Immunotherapy using adoptive cell transfer is a promising approach that can result in the regression of bulky, invasive cancer in some patients. However, currently available therapies remain less successful than desired. To study the mechanisms of action and possible improvements in cell-transfer therapies, we use a murine model system with analogous components to the treatment of patients. T cell receptor transgenic CD8+ T cells (pmel-1) specifically recognizing the melanocyte differentiation antigen gp100 are adoptively transferred into lympho-depleted mice bearing large, established, 14-day subcutaneous B16 melanoma (0.5-1 cm in diameter) on the day of treatment.

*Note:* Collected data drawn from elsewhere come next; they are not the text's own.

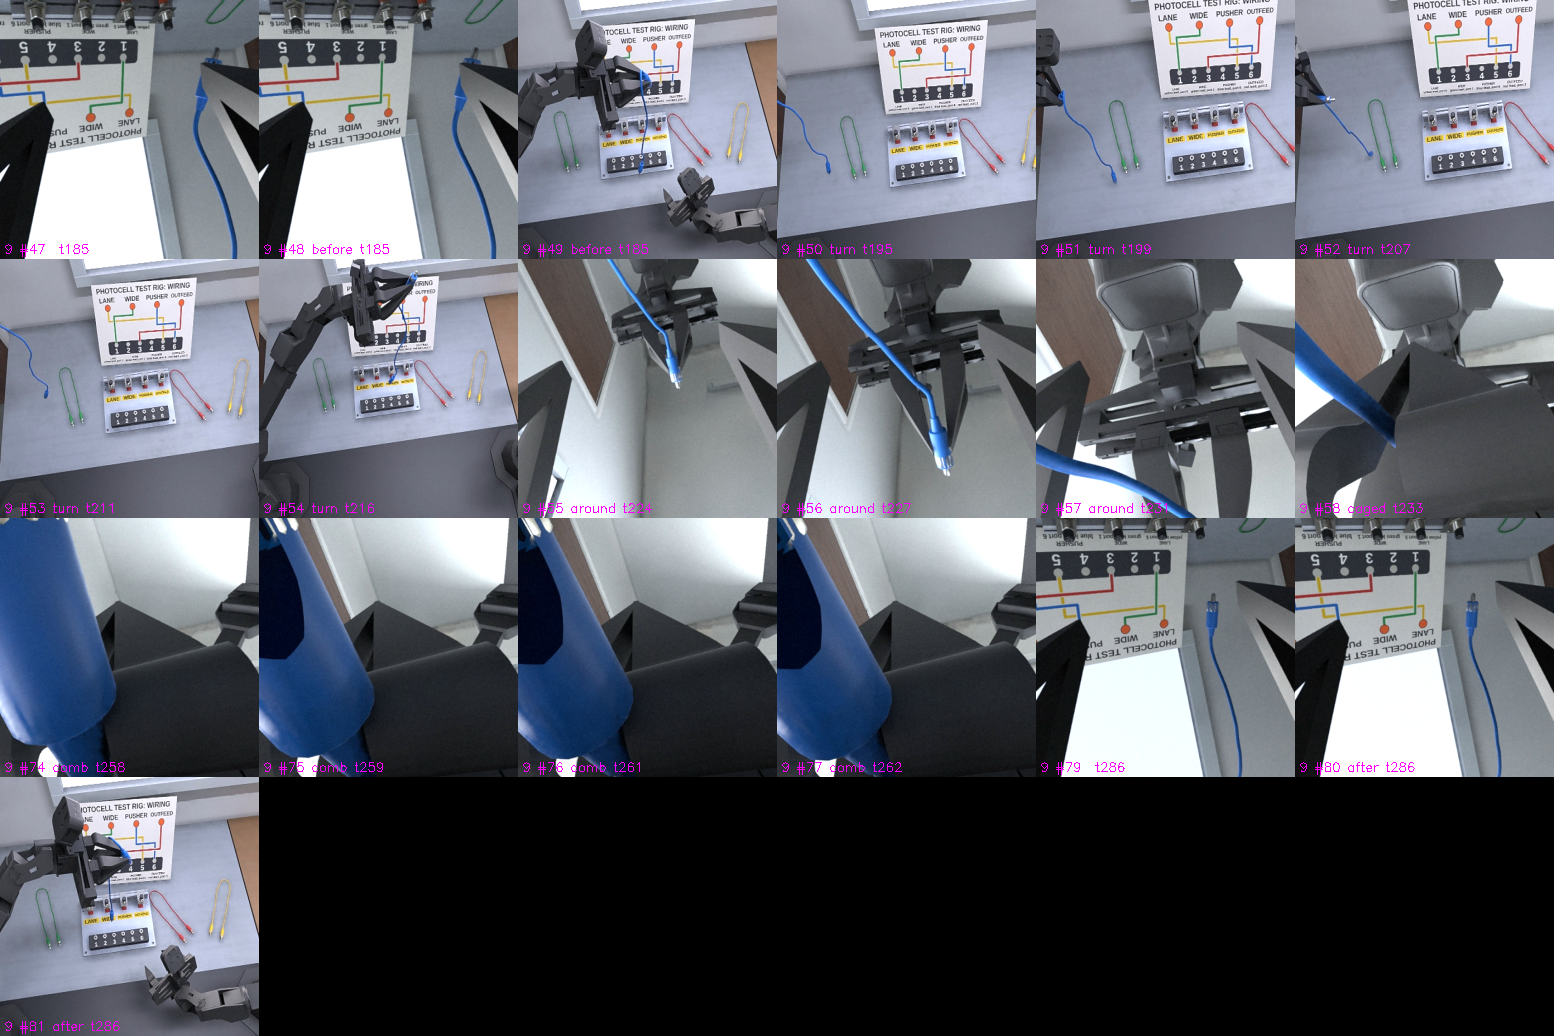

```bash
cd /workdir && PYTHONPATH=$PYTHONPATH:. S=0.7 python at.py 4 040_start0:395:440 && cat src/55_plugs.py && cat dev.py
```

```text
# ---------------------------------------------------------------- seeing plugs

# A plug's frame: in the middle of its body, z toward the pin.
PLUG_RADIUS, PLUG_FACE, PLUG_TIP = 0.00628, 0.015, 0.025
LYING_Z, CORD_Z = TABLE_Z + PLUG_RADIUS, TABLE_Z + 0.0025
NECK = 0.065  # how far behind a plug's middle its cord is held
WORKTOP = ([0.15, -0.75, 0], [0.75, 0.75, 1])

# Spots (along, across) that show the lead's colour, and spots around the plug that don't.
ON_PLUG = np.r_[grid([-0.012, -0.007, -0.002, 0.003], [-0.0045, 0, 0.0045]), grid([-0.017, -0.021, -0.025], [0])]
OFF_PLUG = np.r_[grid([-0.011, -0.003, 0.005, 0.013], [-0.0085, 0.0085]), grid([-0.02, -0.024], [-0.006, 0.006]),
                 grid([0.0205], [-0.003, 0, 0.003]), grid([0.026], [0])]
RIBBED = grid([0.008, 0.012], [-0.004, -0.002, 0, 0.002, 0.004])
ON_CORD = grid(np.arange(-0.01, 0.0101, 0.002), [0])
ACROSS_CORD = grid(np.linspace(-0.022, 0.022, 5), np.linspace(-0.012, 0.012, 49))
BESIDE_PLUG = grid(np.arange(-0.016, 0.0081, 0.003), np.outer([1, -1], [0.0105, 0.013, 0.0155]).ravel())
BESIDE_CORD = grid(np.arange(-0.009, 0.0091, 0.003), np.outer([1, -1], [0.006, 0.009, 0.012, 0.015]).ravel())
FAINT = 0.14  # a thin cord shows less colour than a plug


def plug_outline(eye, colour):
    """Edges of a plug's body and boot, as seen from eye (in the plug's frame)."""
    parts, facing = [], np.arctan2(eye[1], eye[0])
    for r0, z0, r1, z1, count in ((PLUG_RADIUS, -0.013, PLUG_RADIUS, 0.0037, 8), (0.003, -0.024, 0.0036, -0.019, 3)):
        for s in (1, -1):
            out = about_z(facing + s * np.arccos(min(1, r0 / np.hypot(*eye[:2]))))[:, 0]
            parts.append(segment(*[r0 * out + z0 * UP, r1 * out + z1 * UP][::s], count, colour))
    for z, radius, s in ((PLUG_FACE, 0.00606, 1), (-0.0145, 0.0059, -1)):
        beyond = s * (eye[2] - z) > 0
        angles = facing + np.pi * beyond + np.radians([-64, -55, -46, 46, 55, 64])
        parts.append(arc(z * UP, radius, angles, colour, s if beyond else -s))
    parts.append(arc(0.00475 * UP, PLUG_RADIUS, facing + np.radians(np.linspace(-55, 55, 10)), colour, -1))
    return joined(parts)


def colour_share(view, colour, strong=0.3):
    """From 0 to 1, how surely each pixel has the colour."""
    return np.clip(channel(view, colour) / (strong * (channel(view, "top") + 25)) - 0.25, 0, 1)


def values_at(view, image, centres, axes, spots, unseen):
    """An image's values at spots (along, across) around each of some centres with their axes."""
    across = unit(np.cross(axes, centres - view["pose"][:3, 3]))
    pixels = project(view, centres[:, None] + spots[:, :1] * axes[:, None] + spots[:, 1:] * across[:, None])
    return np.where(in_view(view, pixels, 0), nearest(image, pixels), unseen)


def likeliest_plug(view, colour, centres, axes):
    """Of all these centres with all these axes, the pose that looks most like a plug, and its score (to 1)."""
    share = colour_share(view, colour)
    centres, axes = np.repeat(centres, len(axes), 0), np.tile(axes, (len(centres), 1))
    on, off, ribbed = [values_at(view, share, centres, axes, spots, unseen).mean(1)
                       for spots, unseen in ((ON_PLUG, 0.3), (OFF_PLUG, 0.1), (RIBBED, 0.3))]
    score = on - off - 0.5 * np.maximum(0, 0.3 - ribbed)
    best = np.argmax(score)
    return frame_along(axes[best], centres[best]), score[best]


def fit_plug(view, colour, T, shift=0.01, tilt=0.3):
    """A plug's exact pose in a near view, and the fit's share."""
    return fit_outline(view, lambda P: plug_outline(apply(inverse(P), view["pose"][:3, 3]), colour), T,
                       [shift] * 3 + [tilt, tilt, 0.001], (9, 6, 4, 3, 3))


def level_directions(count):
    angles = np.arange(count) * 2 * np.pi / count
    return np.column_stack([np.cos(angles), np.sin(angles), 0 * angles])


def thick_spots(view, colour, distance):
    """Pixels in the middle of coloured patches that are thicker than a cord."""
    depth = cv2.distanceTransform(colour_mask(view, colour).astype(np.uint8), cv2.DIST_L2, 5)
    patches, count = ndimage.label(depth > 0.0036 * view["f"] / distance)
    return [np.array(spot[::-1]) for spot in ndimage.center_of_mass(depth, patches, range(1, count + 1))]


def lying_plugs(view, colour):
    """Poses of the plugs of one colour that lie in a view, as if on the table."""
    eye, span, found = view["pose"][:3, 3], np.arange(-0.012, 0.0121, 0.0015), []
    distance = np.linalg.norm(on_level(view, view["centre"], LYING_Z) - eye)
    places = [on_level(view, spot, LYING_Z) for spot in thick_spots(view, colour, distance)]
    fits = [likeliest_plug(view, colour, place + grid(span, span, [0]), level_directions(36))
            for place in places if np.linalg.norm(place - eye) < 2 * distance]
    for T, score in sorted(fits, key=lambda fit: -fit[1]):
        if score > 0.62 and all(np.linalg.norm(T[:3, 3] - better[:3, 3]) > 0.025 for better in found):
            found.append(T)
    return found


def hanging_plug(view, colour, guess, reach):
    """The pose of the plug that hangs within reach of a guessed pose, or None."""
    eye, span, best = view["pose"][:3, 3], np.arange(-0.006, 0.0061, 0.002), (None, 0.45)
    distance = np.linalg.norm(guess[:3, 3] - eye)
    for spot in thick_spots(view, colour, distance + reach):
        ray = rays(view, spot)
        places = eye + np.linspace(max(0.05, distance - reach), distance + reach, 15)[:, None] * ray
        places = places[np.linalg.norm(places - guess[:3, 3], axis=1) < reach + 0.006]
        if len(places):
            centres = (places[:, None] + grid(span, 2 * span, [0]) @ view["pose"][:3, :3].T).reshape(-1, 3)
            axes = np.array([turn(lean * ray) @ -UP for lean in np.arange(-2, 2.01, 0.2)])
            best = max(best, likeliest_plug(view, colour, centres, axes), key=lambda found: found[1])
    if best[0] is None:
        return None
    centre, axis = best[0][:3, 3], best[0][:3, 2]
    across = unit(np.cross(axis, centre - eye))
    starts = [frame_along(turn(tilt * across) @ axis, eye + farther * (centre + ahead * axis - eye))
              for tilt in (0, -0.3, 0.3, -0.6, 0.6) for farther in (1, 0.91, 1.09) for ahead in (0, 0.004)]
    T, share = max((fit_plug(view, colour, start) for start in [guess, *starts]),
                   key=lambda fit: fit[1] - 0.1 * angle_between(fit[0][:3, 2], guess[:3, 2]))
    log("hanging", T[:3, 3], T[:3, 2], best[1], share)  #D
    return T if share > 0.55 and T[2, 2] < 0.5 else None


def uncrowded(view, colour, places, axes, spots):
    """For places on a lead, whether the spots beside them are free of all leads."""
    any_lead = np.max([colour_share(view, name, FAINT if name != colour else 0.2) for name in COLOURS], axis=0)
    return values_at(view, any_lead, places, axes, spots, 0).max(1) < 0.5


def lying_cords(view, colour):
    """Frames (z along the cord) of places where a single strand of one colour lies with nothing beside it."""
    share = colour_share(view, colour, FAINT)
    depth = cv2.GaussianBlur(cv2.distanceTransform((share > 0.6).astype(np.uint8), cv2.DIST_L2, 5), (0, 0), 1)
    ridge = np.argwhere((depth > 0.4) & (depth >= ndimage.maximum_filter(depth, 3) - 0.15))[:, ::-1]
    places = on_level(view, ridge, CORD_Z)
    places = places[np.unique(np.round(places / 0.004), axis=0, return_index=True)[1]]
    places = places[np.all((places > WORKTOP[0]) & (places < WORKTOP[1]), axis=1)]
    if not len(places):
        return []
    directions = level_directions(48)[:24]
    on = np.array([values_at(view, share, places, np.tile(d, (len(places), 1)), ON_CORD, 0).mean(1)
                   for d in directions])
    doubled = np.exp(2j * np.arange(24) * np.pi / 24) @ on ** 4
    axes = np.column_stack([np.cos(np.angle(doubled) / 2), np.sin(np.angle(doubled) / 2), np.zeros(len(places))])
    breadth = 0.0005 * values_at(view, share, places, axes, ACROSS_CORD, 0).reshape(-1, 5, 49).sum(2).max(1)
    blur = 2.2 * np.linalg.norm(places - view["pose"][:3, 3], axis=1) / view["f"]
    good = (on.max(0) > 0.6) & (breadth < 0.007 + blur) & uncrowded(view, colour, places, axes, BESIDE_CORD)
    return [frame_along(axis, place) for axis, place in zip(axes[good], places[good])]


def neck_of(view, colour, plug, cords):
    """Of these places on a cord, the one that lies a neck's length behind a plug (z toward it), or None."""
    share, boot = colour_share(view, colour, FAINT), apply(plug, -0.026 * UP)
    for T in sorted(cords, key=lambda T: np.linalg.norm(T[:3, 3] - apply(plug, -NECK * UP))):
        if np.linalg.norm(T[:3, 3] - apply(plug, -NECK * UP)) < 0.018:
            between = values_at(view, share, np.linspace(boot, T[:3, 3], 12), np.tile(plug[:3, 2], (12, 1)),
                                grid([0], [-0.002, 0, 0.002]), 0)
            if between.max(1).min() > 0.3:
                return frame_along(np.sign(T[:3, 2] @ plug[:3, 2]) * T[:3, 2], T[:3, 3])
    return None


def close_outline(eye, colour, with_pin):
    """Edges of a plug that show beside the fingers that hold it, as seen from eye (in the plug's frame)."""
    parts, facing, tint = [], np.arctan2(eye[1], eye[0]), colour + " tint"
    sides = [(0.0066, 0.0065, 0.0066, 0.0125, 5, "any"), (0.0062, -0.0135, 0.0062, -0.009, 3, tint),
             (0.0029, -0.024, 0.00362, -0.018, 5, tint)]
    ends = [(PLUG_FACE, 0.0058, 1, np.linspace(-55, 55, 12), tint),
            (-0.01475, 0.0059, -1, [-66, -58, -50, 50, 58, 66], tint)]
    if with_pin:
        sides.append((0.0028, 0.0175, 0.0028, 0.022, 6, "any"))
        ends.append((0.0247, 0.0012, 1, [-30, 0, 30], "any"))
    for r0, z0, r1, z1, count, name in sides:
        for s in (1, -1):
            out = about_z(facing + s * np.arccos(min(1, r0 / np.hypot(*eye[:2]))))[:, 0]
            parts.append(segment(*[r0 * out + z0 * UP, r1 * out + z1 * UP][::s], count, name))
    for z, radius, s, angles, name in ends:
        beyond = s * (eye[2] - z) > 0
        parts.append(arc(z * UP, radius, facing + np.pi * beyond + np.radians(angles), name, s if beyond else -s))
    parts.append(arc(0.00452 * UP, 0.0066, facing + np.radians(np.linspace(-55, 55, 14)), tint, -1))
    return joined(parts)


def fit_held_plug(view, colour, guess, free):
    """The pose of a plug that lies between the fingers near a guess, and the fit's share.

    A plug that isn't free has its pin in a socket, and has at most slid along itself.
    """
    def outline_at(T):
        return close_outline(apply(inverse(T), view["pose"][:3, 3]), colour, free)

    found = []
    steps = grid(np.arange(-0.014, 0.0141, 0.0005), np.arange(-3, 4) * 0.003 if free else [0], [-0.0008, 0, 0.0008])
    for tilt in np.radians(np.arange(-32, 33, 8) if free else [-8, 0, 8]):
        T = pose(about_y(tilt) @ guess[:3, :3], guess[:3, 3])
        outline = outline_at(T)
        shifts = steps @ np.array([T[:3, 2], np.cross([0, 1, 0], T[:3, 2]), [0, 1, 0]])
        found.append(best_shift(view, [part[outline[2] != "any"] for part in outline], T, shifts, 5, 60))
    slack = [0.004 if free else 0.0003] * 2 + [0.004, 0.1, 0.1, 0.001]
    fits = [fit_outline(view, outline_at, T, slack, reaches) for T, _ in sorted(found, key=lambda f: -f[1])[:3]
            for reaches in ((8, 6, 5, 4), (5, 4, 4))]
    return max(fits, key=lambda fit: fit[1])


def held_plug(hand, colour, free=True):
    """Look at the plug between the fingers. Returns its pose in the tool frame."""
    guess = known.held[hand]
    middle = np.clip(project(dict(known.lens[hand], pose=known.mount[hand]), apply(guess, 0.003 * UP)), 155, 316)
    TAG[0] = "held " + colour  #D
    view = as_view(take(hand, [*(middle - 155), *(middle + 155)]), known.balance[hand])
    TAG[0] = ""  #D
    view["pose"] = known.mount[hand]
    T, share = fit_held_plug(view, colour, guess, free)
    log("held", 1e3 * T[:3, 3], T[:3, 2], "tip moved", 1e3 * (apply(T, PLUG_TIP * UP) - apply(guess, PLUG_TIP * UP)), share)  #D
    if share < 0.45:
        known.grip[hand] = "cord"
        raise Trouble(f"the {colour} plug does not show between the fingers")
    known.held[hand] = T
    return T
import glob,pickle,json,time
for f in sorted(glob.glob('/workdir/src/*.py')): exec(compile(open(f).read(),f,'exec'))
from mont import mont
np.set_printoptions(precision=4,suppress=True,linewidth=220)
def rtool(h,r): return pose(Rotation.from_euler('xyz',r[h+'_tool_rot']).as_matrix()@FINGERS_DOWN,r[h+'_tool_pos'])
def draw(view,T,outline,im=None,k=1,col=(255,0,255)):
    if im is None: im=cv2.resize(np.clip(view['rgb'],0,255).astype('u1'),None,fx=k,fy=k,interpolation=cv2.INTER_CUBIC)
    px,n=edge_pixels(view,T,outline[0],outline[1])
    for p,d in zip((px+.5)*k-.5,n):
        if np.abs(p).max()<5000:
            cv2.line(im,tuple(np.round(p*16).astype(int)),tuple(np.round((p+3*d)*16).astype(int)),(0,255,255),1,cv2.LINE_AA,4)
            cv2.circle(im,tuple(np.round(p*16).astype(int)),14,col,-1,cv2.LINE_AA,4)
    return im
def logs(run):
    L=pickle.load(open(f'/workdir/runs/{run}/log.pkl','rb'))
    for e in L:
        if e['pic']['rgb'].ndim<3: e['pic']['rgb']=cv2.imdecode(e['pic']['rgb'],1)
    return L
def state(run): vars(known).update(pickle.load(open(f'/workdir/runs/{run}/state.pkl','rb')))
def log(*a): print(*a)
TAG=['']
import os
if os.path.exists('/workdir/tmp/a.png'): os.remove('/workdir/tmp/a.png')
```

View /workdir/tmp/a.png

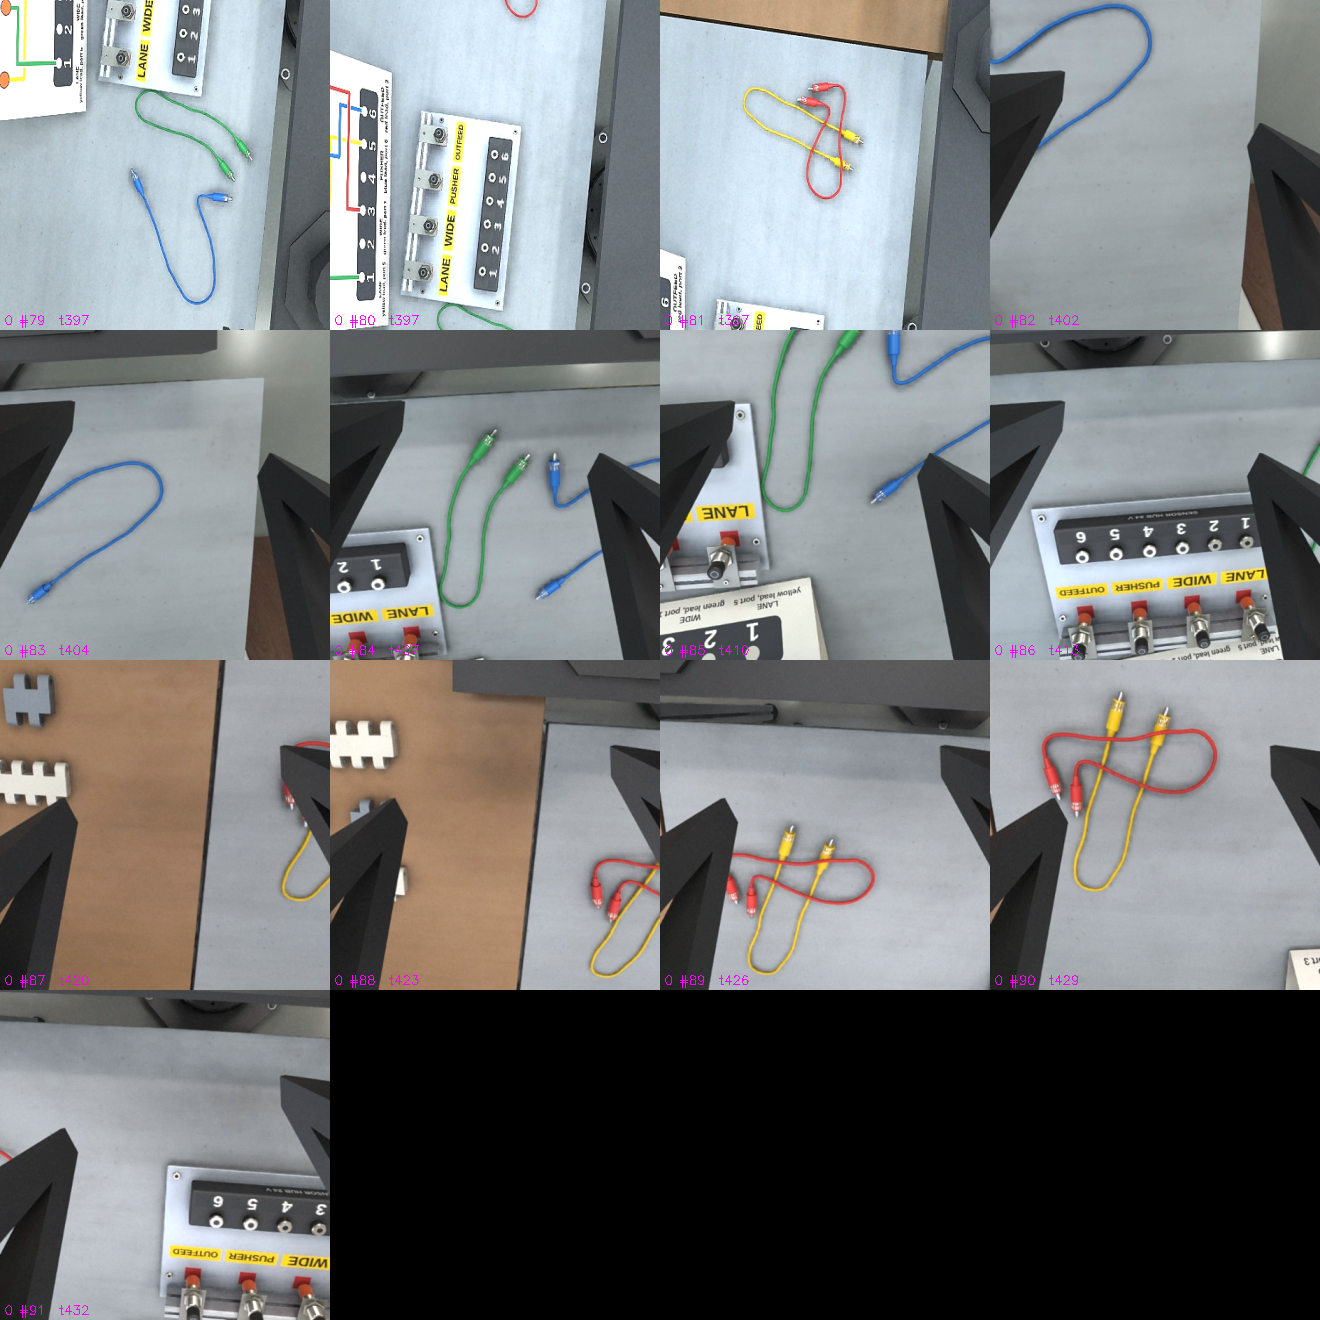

Adoptive cell transfer in combination with interleukin interleukin-2 or interleukin-15 cytokine administration and vaccination using an altered form of the target antigen, gp100, can result in the complete and durable regression of large tumor burdens. Complete responders frequently develop autoimmunity with vitiligo at the former tumor site that often spreads to involve the whole coat. These findings have important implications for the design of immunotherapy trials in humans.

Fig. 1

Diagram of pmel-1 CD8⁺ transgenic T cell interaction with B16 melanoma. T cells from transgenic mice express a TCR recognizing a H-2D^b-restricted CD8⁺ epitope from the gp100/pmel-17 protein mouse gp100_25–33 (EGSRNQDWL) or human gp100_25–33 (KVPRNQDWL). APC, Antigen-presenting cell.

Fig. 2

Successful treatment of lung nodules. Adoptive cell transfer of 1 × 10⁶ fresh pmel-1 CD8⁺ T splenocytes was undertaken in combination with recombinant (r)hIL-2 cytokine administration at 36 μg doses intraperitoneally (i.p.), twice a day for 3 days, and a fowlpox virus encoding human gp100 (rFPVhgp100) into wild-type C57BL/6 mice 7 days after establishment of lung nodules. Kaplan-Meier survival curves illustrating significant survival benefit from with complete treatment regimen.

Fig. 3

Development of an analogous model to the treatment of human patients. Schema for treatment regimen of 14-day s.c. B16 melanoma.

Fig. 4

Implications from the animal model. Adoptive cell transfer of pmel-1 CD8⁺ T splenocytes was undertaken alone or in combination with rhIL-2 cytokine administration at 36 μg doses i.p., twice a day for 3 days, and/or a fowlpox virus encoding human gp100 (rFPVhgp100) into sublethally irradiated C57BL/6 mice bearing 14-day, established s.c. B16 melanoma. (A) Dramatic tumor regression was observed only in mice receiving the complete treatment regimen consisting of adoptive transfer of 1 × 10⁶ fresh pmel-1 cells, rFPVhgp100 vaccine, and IL-2 (▪). (B) Complete regression of large tumor burden was achieved in mice receiving adoptive transfer of 2 × 10⁷ fresh pmel-1 cells, rFPVhgp100 vaccine, and IL-2 (▪).

Fig. 5

Optimal treatment led to complete regression of large tumors and autoimmunity. Vitiligo at the former tumor site continued to spread to involve the entire coat.